Madagascar by J.T.Rogers
Melbourne Theatre Company
Where and When: Fairfax Studio, Art Centre, March 18 to April 3, 2010
Reviewer: Kate Herbert
Stars:****
For the characters in J.T. Rogers’ play, Madagascar represents the exotic and unknown, a fanciful dream world, buts also the painful reality of famine and despair in Africa.
Rogers’ play is cunningly constructed by threading together the stories of three characters whose lives intersect in painfully intense ways. Time is elastic; memory bleeds into real time and characters who have been separated for years, share the same space, conjuring memories, snatches of conversation, arguments and past golden times.
Noni Hazlehurst gives an inspired and subtle performance as Lilian, a wealthy, acerbic and driven New Yorker who “stays in motion”, travelling the world to avoid her guilt and pain about her missing son, Paul.
Lilian raised her son and daughter, June (Asher Keddie) virtually alone, while her husband, Arthur, a charismatic and renowned economist, pursued his research in Madagascar.
Keddie is pale, luminous and emotionally fragile as June, who puts her life on hold to hunt for her brother.

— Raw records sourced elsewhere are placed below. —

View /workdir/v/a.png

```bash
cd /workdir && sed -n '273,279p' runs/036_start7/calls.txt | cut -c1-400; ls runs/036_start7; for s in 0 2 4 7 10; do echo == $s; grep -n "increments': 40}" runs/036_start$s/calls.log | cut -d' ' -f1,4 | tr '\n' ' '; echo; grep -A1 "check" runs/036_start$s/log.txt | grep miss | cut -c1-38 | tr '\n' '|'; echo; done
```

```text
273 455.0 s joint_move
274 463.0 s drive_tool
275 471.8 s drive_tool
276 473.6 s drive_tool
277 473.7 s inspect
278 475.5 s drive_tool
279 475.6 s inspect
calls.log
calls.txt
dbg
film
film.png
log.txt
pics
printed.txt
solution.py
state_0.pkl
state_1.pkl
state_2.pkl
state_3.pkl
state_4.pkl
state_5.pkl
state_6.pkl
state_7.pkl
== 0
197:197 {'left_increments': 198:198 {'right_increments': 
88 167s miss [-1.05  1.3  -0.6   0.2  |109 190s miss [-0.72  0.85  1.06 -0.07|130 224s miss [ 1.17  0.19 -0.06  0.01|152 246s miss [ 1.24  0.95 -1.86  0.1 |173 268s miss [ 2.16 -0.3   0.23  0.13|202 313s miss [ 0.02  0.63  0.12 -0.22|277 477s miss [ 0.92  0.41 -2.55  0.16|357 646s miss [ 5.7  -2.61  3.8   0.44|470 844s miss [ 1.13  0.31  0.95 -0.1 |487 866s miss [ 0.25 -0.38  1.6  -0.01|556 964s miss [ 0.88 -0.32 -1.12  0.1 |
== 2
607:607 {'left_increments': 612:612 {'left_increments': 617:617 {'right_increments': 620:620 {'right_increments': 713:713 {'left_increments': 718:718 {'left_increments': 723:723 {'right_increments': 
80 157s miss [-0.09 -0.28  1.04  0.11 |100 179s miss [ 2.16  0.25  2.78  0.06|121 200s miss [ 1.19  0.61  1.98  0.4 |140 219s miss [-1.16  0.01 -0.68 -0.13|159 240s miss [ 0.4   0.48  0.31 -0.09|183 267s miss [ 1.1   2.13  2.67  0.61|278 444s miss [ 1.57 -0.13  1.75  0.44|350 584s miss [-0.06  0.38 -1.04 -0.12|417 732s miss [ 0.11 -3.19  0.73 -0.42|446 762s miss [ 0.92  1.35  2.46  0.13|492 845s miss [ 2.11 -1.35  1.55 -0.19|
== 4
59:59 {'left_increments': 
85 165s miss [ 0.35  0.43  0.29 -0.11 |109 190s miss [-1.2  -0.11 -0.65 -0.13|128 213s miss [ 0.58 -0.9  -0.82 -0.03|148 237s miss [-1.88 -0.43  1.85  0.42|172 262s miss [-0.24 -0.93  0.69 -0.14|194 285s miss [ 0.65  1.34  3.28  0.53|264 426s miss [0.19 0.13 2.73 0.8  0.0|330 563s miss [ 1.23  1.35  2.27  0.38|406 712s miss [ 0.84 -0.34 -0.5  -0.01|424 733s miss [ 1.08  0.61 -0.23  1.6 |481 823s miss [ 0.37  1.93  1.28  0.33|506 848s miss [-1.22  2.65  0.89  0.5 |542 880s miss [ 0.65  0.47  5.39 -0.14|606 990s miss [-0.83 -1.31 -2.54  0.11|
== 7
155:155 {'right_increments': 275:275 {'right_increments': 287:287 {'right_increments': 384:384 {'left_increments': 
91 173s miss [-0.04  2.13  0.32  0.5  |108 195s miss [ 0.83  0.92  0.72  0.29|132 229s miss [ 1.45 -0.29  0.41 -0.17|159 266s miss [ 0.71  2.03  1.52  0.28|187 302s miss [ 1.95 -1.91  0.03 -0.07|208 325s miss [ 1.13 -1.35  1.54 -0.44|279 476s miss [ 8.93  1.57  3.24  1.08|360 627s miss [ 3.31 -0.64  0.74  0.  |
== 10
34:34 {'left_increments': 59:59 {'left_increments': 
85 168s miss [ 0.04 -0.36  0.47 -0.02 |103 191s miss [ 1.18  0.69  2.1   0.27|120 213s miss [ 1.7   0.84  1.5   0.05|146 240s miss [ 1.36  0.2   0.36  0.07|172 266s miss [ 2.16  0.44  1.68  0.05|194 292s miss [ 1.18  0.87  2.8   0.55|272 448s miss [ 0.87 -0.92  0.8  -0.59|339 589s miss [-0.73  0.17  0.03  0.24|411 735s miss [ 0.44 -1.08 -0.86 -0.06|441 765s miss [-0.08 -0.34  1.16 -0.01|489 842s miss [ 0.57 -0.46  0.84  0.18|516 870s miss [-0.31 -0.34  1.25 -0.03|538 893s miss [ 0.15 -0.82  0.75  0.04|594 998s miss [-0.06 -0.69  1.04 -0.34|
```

Dancing around the edges of their lives is Nathan (Nicholas Bell), a less successful colleague of Arthur’s, who finds himself in a secret affair with Lilian. He is played with vibrating anxiety and self-doubt by Bell.
A powerful but unseen presence on stage with them is Paul, the missing son. His mother and sister adore him but we cannot help feeling that he is a narcissistic young man, obsessed with his father and determined to punish his mother, sister and Nathan for their human failings.
The play takes place in an apartment overlooking the Spanish Steps in Rome. In this flat Lilian awaits her son’s arrival years earlier. It is the same place where June, for several years, tragically lives her life as a tour guide hoping for the return of Paul, and where Nathan reminisces about his time with Lilian.
Rogers’ dialogue is intelligent, articulate, witty and caustic. His observations about our dangerous and rapidly changing contemporary world are compelling and often funny. His characters come alive for us through their inner worlds, their memories and their hidden pain. It takes most of the first half for us to comprehend his complex interweaving of their stories.
Director, Sam Strong, moves his characters like ghosts, their paths weaving through the sparse, architectural design (Jo Briscoe). Paul Jackson’s lighting highlights the isolation of the characters and creates a flickering, otherworldly light through reflections from the water lying on the stone paved ground.
Madagascar is a mesmerising and superbly acted and directed production.